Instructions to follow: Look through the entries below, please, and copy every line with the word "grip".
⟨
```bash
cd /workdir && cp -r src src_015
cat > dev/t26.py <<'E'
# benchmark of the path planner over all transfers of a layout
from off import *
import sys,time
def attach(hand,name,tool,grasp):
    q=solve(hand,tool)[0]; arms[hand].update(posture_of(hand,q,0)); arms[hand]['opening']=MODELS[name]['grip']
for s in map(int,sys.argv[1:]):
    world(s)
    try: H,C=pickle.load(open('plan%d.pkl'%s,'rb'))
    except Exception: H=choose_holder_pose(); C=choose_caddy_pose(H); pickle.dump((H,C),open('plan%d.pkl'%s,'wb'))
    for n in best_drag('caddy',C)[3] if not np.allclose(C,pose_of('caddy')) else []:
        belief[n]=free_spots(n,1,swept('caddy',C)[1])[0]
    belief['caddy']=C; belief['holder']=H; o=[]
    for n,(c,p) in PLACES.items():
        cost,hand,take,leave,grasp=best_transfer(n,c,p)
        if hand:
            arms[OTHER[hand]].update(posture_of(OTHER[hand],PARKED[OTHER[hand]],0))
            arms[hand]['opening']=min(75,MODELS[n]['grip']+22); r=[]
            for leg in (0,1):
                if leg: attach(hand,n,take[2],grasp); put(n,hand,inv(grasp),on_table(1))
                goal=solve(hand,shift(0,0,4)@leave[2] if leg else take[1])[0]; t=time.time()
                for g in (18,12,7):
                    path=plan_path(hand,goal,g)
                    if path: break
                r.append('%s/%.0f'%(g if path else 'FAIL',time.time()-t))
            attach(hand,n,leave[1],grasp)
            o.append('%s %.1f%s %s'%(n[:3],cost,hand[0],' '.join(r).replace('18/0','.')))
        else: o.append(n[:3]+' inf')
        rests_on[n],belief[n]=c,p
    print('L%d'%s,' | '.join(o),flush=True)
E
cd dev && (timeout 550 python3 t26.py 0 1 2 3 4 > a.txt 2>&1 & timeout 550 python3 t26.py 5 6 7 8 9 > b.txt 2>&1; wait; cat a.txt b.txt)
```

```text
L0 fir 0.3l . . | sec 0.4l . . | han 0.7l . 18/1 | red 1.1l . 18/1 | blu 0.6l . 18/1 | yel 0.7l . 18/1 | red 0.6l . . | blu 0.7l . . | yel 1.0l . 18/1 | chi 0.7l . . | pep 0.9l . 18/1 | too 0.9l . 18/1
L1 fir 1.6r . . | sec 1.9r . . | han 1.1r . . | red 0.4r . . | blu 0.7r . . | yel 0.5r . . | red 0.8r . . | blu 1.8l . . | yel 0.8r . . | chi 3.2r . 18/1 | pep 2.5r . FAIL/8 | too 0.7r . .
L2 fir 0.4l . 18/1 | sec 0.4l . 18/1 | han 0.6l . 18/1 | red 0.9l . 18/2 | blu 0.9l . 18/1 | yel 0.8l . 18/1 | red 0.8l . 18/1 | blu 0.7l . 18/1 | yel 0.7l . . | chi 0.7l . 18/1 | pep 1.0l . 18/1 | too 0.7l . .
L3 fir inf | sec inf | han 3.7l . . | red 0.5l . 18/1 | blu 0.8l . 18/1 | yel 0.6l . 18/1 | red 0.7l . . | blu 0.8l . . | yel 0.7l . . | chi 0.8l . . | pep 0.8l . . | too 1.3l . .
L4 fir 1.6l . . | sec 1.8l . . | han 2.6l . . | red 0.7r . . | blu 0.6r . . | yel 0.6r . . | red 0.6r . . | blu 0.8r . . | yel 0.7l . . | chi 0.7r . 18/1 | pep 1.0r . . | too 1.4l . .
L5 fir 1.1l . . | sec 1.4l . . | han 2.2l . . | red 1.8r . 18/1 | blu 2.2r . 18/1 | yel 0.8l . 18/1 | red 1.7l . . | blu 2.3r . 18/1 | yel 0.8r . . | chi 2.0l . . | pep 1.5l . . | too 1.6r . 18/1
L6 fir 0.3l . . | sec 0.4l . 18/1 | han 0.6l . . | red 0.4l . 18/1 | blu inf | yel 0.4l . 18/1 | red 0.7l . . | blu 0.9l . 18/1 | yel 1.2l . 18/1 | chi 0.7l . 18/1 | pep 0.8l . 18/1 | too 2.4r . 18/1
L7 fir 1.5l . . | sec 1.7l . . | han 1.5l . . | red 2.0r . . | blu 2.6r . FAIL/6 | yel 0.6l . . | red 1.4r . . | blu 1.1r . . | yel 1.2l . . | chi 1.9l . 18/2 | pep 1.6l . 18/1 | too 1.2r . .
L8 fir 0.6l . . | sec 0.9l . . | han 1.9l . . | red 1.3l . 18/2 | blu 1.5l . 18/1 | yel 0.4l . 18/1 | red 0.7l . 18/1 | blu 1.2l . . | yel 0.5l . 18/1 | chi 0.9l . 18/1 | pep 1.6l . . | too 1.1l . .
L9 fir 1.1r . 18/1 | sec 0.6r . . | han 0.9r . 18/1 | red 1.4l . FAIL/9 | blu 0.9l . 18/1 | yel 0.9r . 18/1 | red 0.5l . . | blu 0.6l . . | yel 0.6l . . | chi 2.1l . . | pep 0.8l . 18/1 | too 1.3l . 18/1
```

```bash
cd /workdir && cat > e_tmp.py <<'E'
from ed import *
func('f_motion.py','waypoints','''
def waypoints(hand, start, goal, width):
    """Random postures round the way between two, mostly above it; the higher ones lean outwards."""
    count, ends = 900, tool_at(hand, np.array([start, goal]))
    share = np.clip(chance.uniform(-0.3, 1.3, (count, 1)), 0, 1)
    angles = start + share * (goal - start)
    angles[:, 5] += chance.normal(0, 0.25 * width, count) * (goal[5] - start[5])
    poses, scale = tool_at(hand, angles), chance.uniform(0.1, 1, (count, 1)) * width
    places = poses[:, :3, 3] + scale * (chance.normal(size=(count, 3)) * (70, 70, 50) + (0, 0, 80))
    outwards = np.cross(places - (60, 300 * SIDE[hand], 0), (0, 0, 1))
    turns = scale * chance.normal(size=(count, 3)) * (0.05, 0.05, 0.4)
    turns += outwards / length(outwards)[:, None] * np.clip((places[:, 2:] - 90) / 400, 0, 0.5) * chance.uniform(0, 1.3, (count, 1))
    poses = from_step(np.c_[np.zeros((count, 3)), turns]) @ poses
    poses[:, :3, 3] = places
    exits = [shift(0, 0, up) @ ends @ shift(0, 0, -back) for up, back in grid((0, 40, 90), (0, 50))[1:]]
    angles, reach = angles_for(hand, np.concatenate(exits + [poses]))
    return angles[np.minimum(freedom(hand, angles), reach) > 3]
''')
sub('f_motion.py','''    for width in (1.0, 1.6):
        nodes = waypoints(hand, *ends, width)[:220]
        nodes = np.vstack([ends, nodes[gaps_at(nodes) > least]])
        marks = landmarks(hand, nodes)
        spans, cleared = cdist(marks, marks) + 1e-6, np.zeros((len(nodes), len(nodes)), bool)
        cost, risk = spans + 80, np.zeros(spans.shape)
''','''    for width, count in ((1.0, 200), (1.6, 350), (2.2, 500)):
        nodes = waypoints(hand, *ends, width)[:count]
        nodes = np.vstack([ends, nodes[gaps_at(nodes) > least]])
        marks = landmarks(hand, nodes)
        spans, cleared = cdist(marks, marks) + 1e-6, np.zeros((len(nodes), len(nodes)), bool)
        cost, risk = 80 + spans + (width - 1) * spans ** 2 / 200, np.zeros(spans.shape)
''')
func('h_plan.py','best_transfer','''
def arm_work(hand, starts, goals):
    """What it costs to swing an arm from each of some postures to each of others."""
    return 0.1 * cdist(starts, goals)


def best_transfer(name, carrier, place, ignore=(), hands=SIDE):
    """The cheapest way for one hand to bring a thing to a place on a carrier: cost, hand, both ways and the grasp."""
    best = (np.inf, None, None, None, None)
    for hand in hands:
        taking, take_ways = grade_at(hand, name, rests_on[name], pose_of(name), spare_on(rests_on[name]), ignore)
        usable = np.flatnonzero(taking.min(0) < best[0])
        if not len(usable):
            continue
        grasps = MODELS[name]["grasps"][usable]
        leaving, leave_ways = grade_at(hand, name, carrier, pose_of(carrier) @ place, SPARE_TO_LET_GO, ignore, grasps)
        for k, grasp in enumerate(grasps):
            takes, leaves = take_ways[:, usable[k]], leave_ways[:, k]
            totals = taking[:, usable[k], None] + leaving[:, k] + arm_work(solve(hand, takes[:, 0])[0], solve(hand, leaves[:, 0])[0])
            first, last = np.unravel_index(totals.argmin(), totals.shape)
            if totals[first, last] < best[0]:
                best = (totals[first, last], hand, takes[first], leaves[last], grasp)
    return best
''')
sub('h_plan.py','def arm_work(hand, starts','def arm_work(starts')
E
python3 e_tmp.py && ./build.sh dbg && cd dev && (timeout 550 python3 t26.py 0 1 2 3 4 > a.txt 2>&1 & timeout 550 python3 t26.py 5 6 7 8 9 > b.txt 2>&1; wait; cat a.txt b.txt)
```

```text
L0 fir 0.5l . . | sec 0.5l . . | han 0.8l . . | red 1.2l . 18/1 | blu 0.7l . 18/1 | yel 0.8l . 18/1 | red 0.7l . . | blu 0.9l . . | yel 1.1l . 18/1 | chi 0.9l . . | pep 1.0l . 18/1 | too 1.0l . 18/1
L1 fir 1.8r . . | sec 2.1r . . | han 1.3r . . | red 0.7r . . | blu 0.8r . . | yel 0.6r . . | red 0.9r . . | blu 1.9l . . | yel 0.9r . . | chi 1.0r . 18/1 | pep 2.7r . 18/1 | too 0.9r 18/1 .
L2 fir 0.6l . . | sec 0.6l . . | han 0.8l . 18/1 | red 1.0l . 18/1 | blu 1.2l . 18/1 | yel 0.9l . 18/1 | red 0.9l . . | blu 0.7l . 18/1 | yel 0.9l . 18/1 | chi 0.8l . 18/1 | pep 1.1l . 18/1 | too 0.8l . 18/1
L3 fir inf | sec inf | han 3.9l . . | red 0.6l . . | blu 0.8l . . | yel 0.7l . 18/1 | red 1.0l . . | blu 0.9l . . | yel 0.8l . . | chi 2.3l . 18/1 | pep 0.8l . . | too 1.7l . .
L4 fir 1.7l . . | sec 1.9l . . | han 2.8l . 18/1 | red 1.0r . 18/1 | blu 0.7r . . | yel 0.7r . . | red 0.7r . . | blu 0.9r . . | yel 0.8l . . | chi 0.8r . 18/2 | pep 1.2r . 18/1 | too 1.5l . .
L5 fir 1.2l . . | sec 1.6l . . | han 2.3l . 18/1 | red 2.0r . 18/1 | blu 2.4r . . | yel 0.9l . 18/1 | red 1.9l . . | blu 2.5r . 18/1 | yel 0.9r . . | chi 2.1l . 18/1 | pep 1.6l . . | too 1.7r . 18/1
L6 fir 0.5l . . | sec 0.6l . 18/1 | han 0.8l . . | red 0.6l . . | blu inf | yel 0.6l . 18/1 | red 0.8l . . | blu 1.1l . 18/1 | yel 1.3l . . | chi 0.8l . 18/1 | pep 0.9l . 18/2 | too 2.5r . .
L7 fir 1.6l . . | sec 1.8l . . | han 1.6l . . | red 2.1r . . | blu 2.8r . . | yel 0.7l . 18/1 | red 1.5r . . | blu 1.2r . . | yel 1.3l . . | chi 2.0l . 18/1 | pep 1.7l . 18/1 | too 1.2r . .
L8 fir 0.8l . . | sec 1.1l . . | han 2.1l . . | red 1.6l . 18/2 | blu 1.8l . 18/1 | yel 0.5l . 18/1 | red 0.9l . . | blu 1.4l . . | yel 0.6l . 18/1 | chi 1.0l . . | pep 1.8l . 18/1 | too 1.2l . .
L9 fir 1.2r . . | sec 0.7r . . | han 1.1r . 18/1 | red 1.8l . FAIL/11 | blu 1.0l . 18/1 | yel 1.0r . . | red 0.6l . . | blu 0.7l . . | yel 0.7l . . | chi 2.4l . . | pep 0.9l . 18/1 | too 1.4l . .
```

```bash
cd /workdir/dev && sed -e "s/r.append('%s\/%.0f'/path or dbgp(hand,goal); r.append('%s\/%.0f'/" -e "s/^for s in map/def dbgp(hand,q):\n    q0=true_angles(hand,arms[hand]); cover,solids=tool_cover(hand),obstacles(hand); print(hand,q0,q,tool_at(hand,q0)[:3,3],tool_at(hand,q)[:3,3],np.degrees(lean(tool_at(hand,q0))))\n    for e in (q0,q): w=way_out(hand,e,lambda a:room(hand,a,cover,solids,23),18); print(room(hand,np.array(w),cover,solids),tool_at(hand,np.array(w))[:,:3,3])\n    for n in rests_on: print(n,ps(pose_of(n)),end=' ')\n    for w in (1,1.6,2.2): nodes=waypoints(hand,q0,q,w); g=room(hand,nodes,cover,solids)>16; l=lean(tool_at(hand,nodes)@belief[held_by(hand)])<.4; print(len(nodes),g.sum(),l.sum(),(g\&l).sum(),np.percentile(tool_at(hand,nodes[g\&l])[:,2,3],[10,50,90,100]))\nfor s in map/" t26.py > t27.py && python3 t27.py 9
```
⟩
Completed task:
    q=solve(hand,tool)[0]; arms[hand].update(posture_of(hand,q,0)); arms[hand]['opening']=MODELS[name]['grip']
            arms[hand]['opening']=min(75,MODELS[n]['grip']+22); r=[]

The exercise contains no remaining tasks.